Kenyan military plane crashes in Somalia, rebels say shot down

NAIROBI (Reuters) - A Kenyan military aircraft crashed in southern Somalia on Thursday, with Kenyan media saying the crash was due to technical problems while Somali rebels said they had shot the plane down. The plane, which had been on a combat mission, came down in the area of the southern port city of Kismayu, where Kenya has troops deployed as part of an African Union peacekeeping force battling the Islamist rebel group al Shabaab. "We hit the Kenyan jet and downed it. It was bombing Bulaguduud town today," al Shabaab's spokesman for military operations, Sheikh Abdiasis Abu Musab, told Reuters "We hit it using a missile," he said, adding that the pilot was "burnt inside." Kenyan newspapers earlier reported the crash of the Kenya Defence Force (KDF) plane but cited a technical glitch. "KDF aircraft while returning from a combat mission in Jamaame (Southern Somalia), developed technical problems and crashed in the general area of Kismayu,” KDF spokesman Colonel David Obonyo said, according to a report on the Daily Nation's website. He did not say if there were any casualties. Reuters could not reach Obonyo for confirmation.
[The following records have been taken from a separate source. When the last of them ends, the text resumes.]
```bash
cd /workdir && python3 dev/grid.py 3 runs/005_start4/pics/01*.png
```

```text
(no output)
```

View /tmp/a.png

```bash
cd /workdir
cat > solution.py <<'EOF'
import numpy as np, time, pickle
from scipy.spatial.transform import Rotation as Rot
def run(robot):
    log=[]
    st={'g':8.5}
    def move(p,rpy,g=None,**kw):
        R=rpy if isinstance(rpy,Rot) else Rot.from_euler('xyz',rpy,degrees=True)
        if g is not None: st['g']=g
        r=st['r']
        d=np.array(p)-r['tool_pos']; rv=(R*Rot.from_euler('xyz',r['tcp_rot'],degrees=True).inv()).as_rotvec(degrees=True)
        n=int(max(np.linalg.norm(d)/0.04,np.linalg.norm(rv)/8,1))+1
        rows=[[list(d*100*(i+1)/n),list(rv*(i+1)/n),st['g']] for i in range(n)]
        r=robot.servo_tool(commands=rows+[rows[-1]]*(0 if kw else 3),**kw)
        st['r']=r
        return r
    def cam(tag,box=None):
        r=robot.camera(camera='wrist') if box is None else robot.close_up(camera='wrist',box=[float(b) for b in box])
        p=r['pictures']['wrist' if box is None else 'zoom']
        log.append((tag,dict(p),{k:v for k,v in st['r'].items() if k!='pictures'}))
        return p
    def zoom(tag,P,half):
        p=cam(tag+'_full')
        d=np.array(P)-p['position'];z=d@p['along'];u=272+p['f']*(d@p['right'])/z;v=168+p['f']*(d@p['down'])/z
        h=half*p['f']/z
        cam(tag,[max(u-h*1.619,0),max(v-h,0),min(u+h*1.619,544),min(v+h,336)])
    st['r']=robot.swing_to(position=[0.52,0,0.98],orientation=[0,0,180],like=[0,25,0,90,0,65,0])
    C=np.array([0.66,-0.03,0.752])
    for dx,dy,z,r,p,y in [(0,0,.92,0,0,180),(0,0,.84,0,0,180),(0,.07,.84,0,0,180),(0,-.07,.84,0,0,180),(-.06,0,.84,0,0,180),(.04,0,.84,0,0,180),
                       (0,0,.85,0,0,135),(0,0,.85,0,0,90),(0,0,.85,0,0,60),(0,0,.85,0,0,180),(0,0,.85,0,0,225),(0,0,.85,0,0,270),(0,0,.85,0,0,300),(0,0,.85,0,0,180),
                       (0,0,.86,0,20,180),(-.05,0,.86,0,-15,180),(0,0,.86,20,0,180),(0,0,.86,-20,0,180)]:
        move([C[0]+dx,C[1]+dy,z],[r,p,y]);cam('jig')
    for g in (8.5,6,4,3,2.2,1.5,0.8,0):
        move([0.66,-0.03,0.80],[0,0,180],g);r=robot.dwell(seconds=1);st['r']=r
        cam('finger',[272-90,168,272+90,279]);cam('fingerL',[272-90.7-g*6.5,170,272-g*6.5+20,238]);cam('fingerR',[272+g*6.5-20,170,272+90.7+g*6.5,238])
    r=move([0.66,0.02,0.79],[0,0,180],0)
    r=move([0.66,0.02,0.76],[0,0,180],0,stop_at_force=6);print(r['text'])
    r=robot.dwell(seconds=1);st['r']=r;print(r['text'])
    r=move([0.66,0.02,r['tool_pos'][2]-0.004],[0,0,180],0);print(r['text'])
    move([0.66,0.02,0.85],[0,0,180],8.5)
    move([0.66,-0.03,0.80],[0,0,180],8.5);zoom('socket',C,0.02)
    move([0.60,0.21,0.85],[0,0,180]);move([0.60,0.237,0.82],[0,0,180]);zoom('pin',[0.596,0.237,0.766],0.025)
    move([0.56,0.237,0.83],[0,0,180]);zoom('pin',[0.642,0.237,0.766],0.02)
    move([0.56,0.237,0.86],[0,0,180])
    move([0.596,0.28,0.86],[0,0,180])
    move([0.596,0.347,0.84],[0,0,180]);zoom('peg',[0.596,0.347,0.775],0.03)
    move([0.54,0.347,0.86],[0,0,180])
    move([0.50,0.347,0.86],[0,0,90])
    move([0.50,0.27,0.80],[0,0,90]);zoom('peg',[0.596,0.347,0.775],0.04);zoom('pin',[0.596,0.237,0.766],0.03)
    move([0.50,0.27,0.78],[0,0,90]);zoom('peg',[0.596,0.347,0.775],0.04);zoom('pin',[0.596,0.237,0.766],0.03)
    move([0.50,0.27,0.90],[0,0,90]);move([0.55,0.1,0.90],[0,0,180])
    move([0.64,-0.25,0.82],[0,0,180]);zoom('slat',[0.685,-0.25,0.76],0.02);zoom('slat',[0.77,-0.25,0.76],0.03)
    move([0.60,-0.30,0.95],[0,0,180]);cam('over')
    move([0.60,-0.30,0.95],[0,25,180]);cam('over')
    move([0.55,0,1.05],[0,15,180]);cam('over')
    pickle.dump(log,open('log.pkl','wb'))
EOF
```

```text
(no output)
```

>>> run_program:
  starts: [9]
Kenyan troops recaptured Kismayu, a strategic port in the south of the war-torn country, from al Shabaab rebels in 2012. The report follows two attacks in the past two weeks by al Shabaab militants on Kenya's northern border region in which more than 60 non-Muslim Kenyan civilians were killed. (Reporting by Edmund Blair in Nairobi and Feisal Omar in Mogadishu; Editing by Hugh Lawson)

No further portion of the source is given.